Teachers and building staff described operational problems they see daily. A high-school teacher who works at Elko High School said the committee’s third-period snapshot showed “almost 3,000 unexcused absences for 1 period year to date,” and warned extrapolating that figure across multiple periods can dramatically increase the appearance of absenteeism districtwide. School staff urged clearer parental communications and better routines for collecting medical notes so legitimate medical absences are recorded as exempt.
Committee members raised equity concerns about the state’s documentation rules. One member noted that the Nevada statutes and Department of Education guidance require medical documentation for some exemptions and said many rural families lack timely access to clinicians: “I’m not gonna pay for that doctor… If it’s 1 day, great,” the member said, arguing the requirement can unfairly penalize low-income or remote families. The chair said the uniform statewide rule limits local flexibility but agreed outreach and policy channels — including potential legislative fixes — could be appropriate.
On technical features and communications, Farmer said parents can mark a student absent through the Infinite Campus parent portal but that feature is currently turned off for the district; enabling it would not add licensing costs. He also said Infinite Campus offers paid workflow and badging modules that would allow badge-based attendance and automated notifications, but those features require additional purchases and infrastructure. “Enhancements cost nothing to the district, but it’s very unlikely they would pick up on that,” Farmer said; custom development would carry a “pretty hefty cost.”
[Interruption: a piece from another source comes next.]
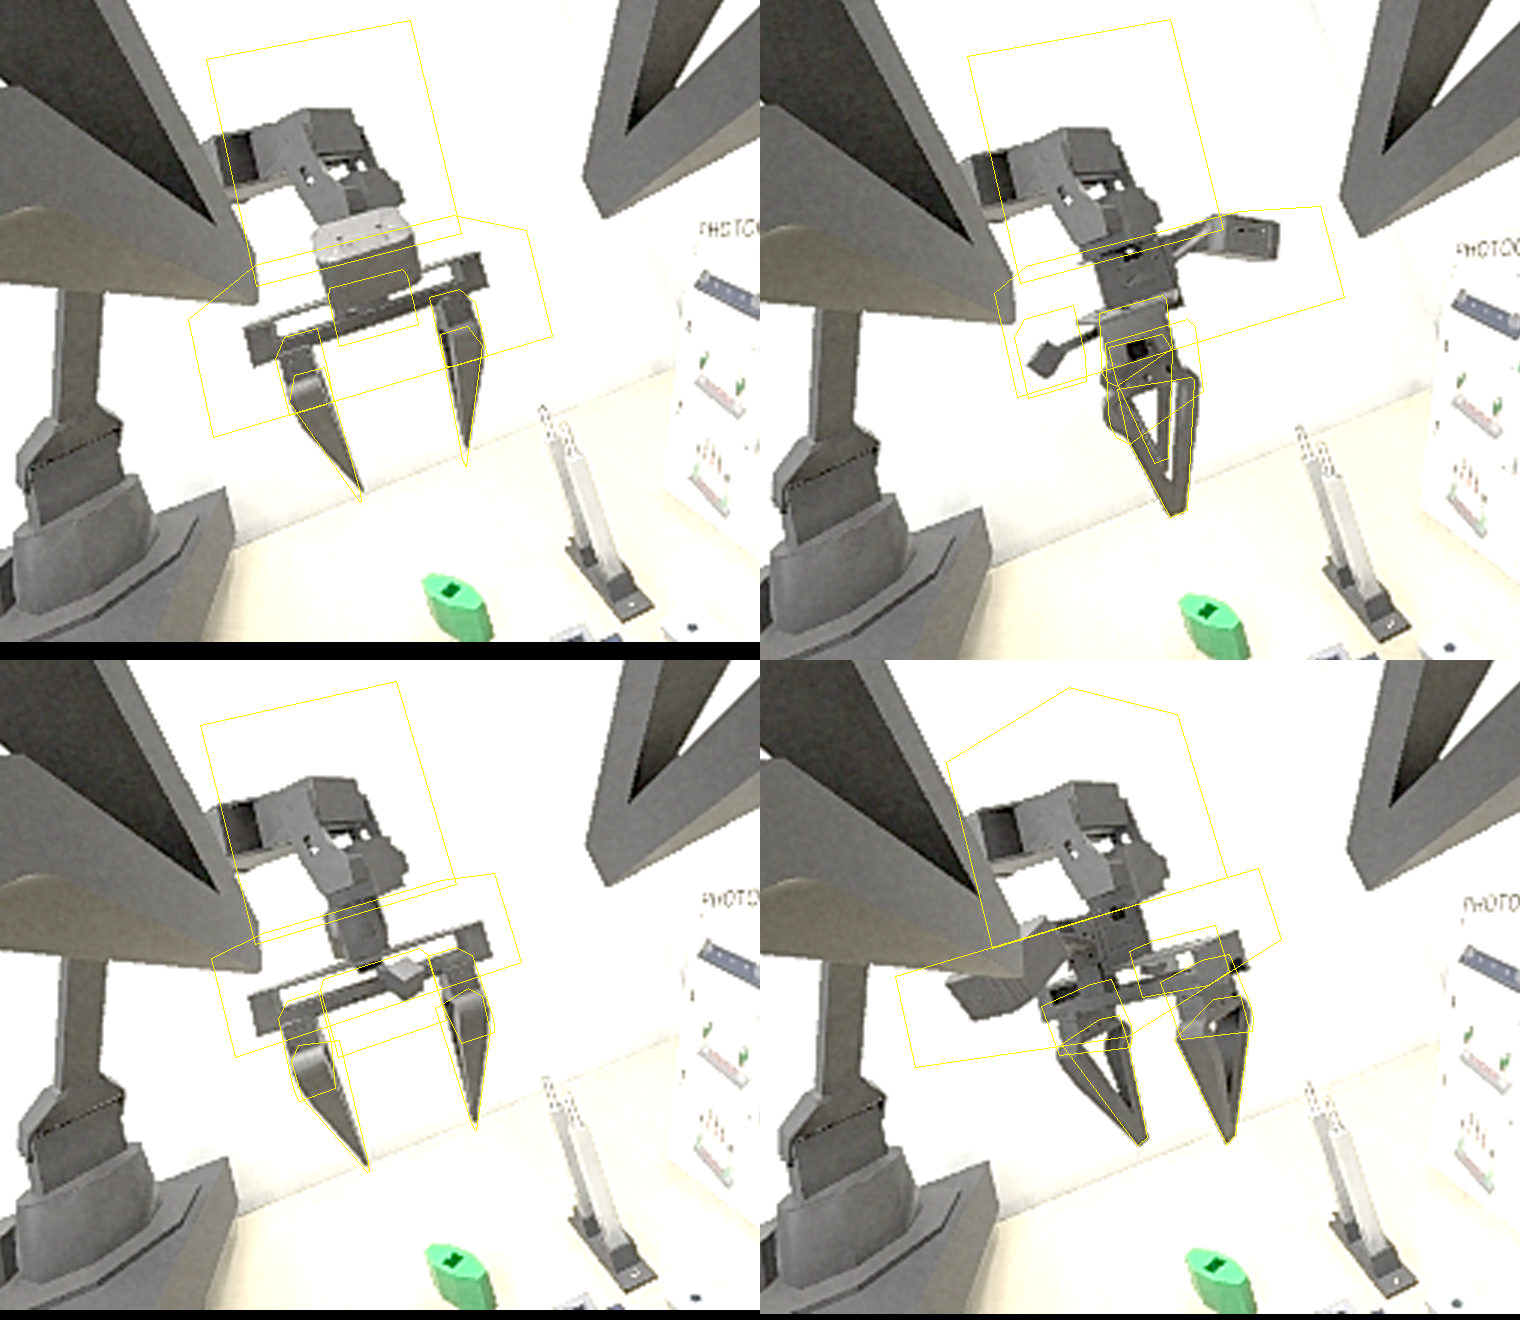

To collect practical, day-to-day feedback, the committee reviewed a draft survey for school secretaries and registrars that asks about frequency and reasons for absences, how often parents provide detailed reasons or doctor notes, which communication channels staff find most time-consuming or stressful, and suggestions for improving procedures. Survey drafter and committee member said the draft was assembled with input from front-office staff; she disclosed she used AI tools to generate an initial draft and then solicited local edits.
After discussing edits — including asking respondents to rank family-circumstance reasons, separating “stressful” from “time-consuming” channels, and making contact information optional to encourage candid answers — a committee member moved to send the survey to front-office staff with the suggested corrections. The motion carried by voice vote.
The committee also discussed practical outreach steps such as asking pediatricians’ offices to offer to fax or email doctor notes directly to schools, instituting flags in the student information system for chronically absent students, and clarifying guidance for parents about what counts toward the state’s 10% chronic-absence threshold.
The meeting closed after a second public-input period with no speakers and a brief adjournment.